Beslissing inzake de kosten


Kosten

34 De kosten door de Portugese regering wegens indiening van haar opmerkingen bij het Hof gemaakt, kunnen niet voor vergoeding in aanmerking komen. Ten aanzien van de partijen in het hoofdgeding is de procedure als een aldaar gerezen incident te beschouwen, zodat de nationale rechterlijke instantie over de kosten heeft te beslissen.

Dictum


HET HOF VAN JUSTITIE (Vijfde kamer),

uitspraak doende op de door de Consiglio di Stato bij beschikking van 20 december 1991 gestelde vragen, verklaart voor recht:

1) Artikel 21 van richtlijn 65/65/EEG van de Raad van 26 januari 1965 betreffende de aanpassing van de wettelijke en bestuursrechtelijke bepalingen inzake farmaceutische specialiteiten, moet aldus worden uitgelegd, dat tot schorsing of intrekking van een vergunning voor het in de handel brengen van geneesmiddelen enkel kan worden besloten op de in deze richtlijn of in andere toepasselijke bepalingen van gemeenschapsrecht vermelde gronden.

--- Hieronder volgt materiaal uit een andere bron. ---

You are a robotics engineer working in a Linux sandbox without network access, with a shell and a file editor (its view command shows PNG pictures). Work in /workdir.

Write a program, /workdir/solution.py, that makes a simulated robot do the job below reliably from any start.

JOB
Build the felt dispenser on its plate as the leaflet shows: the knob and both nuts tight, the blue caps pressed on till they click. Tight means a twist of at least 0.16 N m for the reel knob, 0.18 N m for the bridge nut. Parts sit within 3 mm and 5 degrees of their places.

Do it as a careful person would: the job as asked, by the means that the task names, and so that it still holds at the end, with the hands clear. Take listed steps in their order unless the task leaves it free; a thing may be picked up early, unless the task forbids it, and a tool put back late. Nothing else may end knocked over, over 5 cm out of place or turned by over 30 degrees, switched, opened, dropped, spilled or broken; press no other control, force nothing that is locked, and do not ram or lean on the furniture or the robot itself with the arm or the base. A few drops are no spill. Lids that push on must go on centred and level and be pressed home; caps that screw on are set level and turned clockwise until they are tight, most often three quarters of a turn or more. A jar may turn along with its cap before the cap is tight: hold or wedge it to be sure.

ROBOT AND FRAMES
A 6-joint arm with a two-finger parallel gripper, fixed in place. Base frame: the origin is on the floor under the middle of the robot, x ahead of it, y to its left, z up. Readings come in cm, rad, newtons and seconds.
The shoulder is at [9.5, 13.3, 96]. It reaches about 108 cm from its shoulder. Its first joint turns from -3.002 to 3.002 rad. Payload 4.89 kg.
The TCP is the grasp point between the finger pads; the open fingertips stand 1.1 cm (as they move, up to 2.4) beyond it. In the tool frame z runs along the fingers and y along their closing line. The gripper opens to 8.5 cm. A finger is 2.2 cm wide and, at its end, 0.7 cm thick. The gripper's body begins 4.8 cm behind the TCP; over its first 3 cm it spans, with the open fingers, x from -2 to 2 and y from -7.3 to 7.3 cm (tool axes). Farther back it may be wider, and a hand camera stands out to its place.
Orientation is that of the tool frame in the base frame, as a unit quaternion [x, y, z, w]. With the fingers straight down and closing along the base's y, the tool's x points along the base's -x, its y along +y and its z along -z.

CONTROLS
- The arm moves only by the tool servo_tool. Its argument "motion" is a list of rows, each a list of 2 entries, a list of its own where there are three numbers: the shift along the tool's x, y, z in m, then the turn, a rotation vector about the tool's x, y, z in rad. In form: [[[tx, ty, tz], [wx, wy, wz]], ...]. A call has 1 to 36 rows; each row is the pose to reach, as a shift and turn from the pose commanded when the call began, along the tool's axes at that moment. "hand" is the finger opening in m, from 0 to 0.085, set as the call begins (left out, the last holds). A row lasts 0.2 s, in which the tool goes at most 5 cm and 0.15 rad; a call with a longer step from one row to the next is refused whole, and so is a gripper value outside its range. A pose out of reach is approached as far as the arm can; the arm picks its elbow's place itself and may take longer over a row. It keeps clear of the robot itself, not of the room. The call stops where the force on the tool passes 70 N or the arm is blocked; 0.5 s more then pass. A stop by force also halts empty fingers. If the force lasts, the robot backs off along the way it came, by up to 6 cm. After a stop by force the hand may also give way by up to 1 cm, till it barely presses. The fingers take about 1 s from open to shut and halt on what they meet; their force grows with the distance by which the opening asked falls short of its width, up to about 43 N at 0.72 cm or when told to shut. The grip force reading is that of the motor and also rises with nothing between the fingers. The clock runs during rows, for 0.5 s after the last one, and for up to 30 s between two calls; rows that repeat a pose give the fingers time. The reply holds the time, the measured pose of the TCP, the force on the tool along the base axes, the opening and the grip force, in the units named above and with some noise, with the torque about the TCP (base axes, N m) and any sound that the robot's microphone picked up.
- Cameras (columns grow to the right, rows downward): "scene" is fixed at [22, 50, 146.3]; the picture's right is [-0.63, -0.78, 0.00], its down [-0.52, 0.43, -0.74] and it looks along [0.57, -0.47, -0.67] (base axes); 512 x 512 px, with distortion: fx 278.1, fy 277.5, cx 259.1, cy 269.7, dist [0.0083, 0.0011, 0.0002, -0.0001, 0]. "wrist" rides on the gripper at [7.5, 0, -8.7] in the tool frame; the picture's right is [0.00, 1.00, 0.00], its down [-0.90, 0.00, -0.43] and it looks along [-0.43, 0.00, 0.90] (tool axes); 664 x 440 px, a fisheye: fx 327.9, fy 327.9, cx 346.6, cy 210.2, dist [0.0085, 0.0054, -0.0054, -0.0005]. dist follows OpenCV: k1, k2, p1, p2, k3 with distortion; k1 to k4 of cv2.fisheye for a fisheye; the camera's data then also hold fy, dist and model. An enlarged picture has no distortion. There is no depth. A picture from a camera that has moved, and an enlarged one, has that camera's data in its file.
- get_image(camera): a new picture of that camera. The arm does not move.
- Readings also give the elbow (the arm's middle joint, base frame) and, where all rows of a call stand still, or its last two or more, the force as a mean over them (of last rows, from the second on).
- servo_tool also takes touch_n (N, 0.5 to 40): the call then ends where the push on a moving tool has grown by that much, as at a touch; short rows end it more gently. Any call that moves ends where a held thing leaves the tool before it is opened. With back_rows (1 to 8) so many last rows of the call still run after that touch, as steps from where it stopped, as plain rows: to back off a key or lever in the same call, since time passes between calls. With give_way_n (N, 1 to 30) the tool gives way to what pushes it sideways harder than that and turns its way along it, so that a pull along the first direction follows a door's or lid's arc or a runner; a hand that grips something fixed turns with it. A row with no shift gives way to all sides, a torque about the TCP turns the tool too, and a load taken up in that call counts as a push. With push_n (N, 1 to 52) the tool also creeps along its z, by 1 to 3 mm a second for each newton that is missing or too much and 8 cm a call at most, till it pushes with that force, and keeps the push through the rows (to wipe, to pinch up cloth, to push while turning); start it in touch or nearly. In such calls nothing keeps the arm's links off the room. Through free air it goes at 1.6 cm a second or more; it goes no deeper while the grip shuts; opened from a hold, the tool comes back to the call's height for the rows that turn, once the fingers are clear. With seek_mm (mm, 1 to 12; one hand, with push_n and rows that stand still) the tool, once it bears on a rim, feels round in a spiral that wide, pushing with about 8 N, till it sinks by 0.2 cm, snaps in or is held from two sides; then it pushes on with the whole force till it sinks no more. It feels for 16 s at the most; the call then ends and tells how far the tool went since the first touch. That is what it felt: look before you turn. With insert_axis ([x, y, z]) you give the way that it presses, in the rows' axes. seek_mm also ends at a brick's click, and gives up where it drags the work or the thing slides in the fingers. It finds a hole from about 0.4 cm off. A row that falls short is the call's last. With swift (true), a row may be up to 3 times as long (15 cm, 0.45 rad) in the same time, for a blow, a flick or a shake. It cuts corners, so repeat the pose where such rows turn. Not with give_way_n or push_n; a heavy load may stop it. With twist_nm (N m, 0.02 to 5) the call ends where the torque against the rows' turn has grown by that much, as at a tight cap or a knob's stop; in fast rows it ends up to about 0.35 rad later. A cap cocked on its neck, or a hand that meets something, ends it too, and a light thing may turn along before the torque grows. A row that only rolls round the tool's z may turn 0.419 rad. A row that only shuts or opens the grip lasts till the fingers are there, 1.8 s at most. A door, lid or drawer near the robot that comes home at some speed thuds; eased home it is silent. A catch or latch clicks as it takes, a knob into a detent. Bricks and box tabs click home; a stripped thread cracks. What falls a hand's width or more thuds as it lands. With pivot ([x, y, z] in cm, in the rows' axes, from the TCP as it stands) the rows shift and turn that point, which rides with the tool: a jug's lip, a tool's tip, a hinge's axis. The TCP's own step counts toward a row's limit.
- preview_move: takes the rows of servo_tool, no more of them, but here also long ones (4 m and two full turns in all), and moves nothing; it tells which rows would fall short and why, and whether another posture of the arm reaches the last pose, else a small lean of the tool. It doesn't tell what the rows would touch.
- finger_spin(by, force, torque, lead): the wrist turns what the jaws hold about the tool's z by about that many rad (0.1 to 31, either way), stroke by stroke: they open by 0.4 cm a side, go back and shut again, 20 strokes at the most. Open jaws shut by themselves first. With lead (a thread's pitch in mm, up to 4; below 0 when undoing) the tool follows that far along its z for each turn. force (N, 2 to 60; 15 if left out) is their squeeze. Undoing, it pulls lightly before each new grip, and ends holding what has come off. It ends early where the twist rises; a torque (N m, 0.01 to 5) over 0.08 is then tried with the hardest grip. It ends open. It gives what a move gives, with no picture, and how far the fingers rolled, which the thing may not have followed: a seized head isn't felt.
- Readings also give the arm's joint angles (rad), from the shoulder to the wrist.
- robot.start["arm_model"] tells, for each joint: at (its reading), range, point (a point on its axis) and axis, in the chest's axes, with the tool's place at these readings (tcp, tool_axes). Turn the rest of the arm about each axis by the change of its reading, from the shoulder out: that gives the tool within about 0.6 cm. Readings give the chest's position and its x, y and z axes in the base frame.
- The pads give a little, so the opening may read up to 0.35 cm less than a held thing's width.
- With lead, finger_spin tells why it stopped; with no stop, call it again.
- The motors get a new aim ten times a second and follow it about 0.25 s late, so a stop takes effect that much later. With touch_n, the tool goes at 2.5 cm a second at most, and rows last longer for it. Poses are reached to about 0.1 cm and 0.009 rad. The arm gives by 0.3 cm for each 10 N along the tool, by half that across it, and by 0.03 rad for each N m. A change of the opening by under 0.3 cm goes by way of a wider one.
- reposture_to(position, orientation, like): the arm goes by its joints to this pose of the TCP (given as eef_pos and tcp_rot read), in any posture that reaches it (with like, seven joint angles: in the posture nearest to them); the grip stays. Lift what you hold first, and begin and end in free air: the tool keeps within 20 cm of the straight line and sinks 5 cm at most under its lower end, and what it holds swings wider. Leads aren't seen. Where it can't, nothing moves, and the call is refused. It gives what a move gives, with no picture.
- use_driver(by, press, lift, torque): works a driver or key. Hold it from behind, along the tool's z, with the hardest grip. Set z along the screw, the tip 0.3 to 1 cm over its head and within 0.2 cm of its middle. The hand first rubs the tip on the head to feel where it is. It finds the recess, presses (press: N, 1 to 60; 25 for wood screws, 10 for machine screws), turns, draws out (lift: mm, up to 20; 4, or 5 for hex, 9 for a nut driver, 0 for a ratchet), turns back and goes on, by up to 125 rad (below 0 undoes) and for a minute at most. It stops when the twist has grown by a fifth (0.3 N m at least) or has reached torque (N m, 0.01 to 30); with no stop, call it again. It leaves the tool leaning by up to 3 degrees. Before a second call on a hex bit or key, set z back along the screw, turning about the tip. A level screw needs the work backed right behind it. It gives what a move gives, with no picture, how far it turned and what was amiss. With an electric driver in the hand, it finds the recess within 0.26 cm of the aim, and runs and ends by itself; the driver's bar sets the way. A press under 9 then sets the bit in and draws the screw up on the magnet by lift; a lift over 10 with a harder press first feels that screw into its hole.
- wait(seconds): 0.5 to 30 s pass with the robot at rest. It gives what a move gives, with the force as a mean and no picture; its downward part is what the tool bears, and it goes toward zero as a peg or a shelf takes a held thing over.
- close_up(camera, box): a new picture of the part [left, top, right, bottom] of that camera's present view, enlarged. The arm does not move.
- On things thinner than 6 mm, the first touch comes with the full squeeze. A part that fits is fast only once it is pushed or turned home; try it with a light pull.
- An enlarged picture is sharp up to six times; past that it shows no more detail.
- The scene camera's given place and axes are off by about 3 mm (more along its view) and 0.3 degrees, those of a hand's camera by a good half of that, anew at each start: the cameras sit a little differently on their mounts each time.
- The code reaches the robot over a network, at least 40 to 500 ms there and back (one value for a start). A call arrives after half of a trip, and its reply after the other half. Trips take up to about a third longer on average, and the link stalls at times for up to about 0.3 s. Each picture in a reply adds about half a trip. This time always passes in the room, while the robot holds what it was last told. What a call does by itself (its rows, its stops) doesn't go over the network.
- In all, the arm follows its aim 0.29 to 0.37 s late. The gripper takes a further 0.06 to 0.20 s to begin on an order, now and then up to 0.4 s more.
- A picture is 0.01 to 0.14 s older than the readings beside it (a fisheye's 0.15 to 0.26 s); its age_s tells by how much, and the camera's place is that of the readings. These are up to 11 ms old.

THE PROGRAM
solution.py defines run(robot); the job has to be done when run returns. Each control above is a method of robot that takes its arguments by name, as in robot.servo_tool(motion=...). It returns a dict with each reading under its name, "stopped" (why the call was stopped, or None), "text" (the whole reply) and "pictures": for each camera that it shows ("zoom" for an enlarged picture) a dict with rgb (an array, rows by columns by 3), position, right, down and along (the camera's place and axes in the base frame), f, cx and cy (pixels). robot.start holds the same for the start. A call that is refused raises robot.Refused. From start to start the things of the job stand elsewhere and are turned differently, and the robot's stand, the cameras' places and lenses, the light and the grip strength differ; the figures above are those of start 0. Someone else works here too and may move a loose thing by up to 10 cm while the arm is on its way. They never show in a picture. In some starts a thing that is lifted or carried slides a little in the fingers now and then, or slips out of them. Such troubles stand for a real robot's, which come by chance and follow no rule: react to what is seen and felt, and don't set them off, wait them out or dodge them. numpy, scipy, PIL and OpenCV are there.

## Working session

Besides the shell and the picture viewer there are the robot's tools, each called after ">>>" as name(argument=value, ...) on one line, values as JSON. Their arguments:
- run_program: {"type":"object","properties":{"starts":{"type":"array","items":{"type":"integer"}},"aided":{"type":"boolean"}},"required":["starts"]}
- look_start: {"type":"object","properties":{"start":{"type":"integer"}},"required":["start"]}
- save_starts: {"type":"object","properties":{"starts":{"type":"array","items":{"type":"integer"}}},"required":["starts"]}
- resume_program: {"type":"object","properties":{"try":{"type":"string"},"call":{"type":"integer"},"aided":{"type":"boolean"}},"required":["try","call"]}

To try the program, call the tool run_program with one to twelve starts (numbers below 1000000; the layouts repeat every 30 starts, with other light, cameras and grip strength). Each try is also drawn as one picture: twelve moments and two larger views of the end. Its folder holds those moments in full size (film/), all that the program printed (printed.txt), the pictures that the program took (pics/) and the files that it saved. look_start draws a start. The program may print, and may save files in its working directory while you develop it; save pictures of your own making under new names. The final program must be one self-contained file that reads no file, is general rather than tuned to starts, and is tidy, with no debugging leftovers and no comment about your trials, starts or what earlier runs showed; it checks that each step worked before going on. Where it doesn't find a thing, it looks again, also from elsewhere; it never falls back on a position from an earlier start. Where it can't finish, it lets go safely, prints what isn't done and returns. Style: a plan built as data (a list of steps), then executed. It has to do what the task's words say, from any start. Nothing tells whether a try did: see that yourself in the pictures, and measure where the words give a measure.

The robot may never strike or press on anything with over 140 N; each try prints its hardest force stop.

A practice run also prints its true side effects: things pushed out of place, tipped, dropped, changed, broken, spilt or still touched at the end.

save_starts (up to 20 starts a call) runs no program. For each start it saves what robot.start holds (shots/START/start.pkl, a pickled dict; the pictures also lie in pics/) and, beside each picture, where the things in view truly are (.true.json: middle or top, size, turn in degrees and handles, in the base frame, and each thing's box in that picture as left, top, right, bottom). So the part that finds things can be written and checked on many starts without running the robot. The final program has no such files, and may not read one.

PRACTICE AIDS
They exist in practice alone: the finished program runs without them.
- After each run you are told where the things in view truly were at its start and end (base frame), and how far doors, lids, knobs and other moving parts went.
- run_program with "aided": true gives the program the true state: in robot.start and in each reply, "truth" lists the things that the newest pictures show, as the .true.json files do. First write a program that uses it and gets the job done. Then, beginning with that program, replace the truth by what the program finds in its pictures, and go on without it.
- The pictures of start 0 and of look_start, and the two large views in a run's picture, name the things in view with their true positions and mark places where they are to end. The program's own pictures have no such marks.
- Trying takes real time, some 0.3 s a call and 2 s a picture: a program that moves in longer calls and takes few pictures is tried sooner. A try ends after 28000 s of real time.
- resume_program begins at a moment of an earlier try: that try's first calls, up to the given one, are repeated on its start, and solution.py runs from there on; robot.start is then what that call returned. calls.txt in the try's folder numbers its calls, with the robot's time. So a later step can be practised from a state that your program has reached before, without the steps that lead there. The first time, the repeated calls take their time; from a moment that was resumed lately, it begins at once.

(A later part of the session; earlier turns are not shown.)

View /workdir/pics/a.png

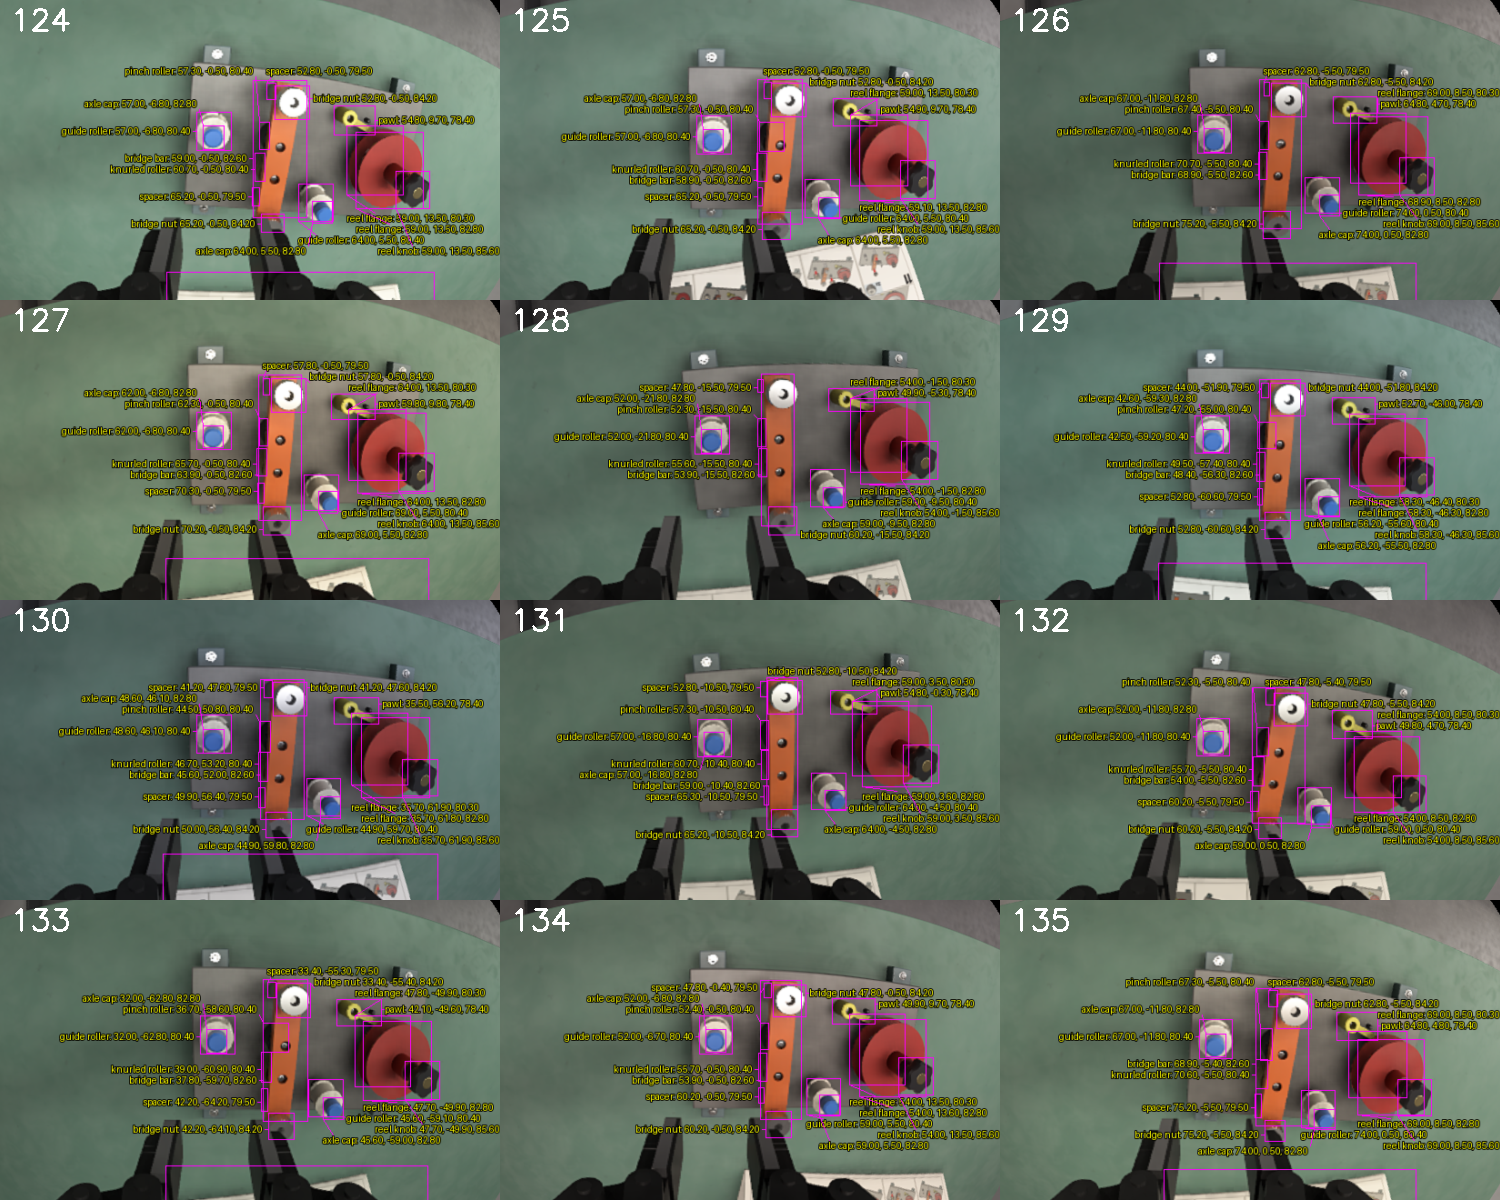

2) De bepalingen van richtlijn 65/65/EEG, zoals gewijzigd, verzetten zich niet slechts tegen de invoering door de nationale autoriteiten van andere dan de in het gemeenschapsrecht vermelde gronden voor schorsing of intrekking, maar ook tegen het bepalen van gevallen waarin een vergunning voor het in de handel brengen vervalt.